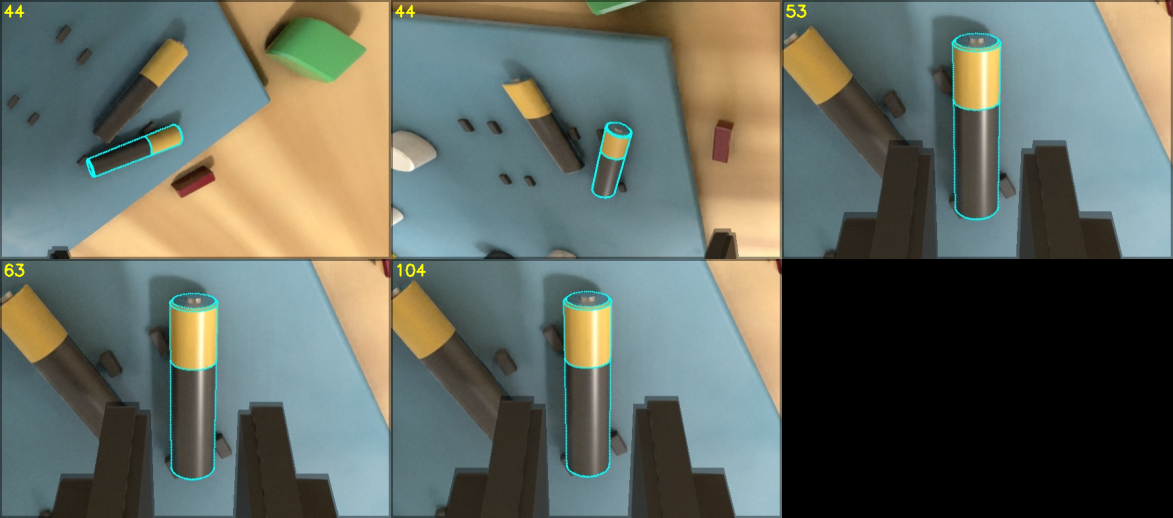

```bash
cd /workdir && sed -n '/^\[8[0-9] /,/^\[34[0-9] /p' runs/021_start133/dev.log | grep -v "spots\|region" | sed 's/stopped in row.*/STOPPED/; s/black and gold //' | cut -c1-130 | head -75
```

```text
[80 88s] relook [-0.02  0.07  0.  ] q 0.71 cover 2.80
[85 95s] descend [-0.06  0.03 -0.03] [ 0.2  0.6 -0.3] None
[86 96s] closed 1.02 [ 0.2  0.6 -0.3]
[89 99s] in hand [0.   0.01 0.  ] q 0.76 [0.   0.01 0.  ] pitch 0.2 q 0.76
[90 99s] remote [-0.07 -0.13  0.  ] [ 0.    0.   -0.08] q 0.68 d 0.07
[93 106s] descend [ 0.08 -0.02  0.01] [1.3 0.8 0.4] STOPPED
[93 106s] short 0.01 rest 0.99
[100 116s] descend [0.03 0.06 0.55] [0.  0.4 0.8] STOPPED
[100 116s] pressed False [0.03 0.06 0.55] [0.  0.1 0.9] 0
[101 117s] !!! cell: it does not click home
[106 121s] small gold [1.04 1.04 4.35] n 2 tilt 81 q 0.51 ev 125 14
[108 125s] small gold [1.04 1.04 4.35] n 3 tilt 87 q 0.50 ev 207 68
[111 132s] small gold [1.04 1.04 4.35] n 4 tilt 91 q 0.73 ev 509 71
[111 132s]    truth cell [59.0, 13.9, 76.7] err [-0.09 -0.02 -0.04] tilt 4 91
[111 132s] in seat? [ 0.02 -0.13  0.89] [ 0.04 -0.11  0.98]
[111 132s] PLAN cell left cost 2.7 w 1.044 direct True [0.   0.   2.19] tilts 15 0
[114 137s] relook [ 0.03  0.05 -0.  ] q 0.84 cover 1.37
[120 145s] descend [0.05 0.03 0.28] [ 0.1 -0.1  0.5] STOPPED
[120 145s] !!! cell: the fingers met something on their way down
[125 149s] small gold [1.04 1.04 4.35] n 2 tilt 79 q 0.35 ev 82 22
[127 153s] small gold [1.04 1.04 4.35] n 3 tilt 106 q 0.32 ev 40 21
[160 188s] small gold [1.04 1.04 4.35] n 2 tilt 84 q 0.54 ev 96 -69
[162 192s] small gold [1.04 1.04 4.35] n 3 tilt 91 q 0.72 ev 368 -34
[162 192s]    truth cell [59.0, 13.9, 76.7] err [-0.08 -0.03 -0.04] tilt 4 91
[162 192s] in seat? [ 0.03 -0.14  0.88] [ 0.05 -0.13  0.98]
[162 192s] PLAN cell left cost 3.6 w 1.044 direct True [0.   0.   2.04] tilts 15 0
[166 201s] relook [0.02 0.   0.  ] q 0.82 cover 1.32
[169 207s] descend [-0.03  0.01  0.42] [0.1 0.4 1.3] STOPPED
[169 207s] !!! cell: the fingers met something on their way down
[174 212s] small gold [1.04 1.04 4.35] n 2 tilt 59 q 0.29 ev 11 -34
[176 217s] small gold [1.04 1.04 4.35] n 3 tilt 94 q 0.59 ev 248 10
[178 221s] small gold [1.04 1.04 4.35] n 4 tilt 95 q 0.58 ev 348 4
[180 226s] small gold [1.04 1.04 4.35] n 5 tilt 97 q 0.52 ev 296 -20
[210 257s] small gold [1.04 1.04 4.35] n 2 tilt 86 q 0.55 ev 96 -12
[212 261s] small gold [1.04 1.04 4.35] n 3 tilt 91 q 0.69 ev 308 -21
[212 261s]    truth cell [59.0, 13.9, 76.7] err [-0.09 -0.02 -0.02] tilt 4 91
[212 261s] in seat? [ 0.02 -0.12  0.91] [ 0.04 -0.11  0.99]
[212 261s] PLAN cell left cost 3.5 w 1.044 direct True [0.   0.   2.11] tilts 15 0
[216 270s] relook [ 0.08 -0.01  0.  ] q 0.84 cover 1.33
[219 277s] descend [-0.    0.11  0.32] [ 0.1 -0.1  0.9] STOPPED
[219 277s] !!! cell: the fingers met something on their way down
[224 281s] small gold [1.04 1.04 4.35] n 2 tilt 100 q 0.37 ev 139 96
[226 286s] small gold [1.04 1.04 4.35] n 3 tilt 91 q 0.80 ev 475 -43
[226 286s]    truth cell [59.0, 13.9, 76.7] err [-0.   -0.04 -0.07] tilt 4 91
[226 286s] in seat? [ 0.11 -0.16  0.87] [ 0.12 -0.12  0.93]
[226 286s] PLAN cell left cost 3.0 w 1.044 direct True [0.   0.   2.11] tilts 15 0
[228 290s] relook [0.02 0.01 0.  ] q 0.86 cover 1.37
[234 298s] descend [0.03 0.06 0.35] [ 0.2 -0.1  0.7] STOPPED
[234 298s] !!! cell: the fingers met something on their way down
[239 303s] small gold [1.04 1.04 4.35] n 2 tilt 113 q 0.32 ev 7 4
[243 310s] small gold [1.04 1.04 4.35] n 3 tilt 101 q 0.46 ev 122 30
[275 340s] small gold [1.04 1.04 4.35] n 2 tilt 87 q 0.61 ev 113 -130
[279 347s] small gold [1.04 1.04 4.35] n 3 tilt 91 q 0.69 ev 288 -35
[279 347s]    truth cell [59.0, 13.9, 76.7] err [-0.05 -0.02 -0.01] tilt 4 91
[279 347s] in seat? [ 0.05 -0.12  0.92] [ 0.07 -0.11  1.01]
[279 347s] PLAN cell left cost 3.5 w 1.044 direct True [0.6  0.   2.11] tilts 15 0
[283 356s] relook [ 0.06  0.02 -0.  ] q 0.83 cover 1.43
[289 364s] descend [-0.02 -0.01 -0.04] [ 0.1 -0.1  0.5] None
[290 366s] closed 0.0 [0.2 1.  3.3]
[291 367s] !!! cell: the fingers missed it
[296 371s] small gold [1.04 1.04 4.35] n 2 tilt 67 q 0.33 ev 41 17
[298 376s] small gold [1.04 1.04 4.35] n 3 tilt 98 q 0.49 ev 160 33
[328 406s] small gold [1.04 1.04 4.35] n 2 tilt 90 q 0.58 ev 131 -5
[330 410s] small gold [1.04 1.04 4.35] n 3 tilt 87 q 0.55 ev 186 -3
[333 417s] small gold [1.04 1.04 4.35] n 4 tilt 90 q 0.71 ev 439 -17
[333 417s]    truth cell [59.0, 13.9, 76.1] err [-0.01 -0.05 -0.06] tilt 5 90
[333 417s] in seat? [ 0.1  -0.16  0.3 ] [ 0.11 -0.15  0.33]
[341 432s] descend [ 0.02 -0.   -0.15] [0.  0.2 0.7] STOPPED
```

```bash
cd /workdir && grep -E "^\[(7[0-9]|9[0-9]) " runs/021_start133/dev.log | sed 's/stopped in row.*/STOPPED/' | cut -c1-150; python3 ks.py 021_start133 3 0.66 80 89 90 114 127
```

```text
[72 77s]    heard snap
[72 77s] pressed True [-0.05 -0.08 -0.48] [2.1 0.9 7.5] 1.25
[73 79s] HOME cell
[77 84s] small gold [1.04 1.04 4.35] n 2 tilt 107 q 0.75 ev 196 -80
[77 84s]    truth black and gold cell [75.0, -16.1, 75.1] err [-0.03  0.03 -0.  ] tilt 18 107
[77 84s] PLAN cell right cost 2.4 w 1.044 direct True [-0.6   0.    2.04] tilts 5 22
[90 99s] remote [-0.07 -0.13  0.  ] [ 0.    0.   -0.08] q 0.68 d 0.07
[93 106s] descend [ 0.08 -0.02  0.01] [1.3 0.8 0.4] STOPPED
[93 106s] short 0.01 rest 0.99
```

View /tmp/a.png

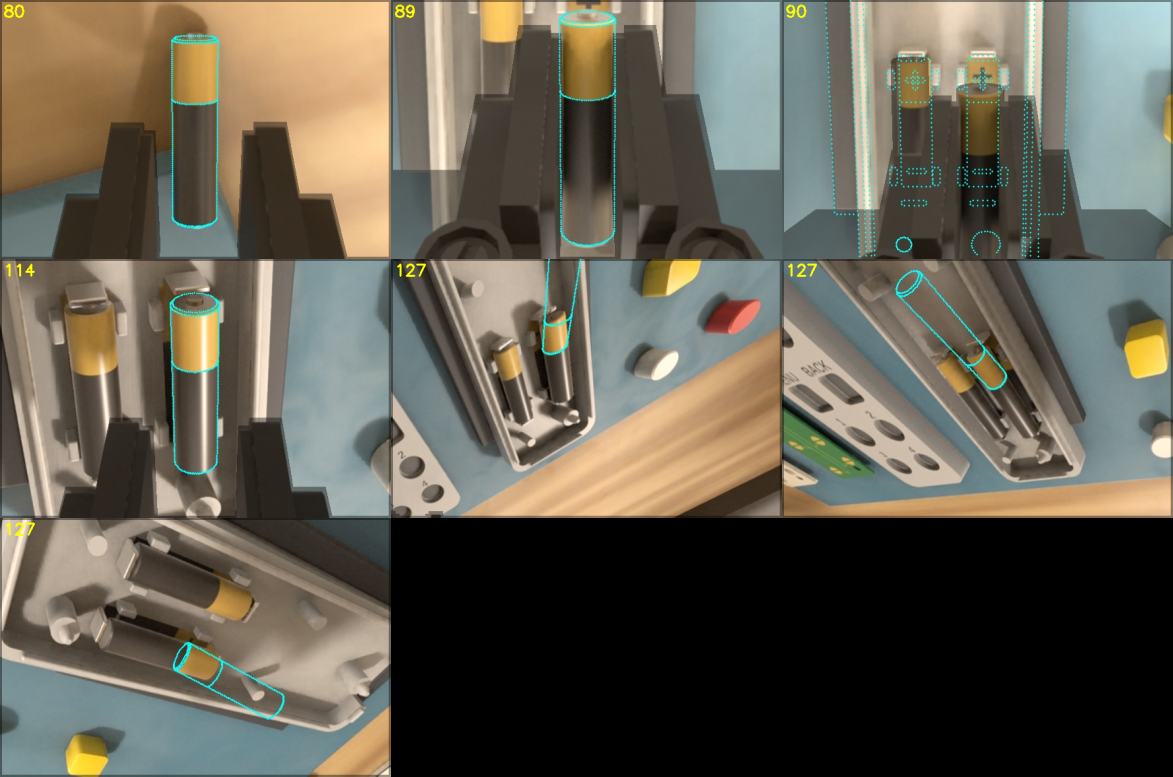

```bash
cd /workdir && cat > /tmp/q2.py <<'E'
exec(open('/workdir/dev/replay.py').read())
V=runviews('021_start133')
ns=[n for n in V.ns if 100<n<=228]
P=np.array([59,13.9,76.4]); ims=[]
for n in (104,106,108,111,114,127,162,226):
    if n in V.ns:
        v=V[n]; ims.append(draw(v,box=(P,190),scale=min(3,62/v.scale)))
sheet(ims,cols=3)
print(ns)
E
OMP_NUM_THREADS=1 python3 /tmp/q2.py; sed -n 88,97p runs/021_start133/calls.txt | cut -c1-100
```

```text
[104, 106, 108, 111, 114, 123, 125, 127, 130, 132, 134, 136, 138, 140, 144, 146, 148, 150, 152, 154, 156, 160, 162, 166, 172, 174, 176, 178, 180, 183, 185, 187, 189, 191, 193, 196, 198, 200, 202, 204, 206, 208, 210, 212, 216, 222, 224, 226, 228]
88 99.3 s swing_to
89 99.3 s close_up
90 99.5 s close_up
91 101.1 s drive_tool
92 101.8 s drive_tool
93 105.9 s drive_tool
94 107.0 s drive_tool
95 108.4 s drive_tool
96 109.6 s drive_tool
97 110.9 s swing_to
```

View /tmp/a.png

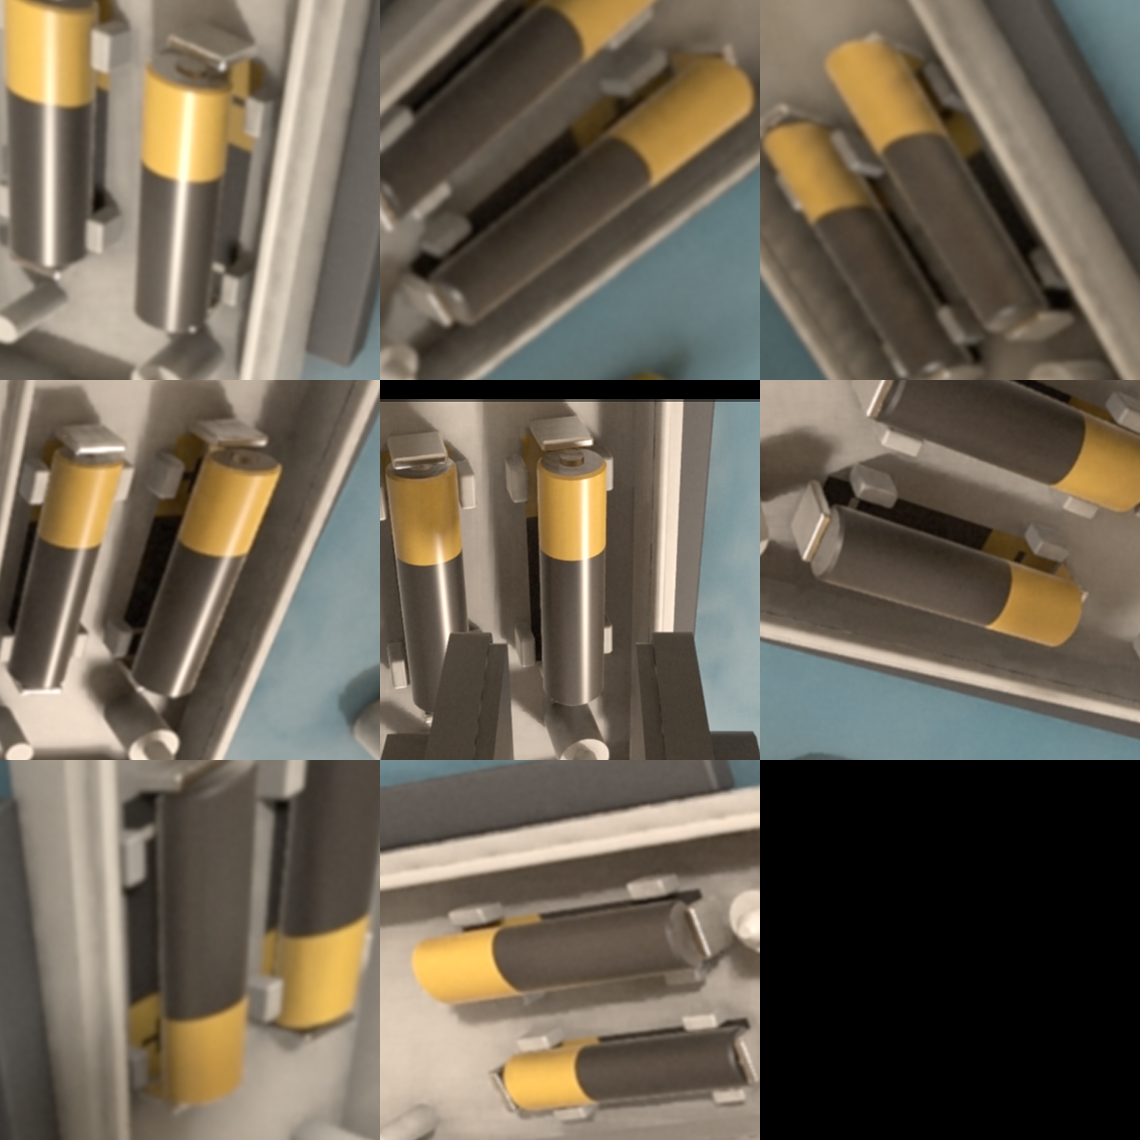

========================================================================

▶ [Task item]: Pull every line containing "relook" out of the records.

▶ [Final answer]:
[80 88s] relook [-0.02  0.07  0.  ] q 0.71 cover 2.80
[114 137s] relook [ 0.03  0.05 -0.  ] q 0.84 cover 1.37
[166 201s] relook [0.02 0.   0.  ] q 0.82 cover 1.32
[216 270s] relook [ 0.08 -0.01  0.  ] q 0.84 cover 1.33
[228 290s] relook [0.02 0.01 0.  ] q 0.86 cover 1.37
[283 356s] relook [ 0.06  0.02 -0.  ] q 0.83 cover 1.43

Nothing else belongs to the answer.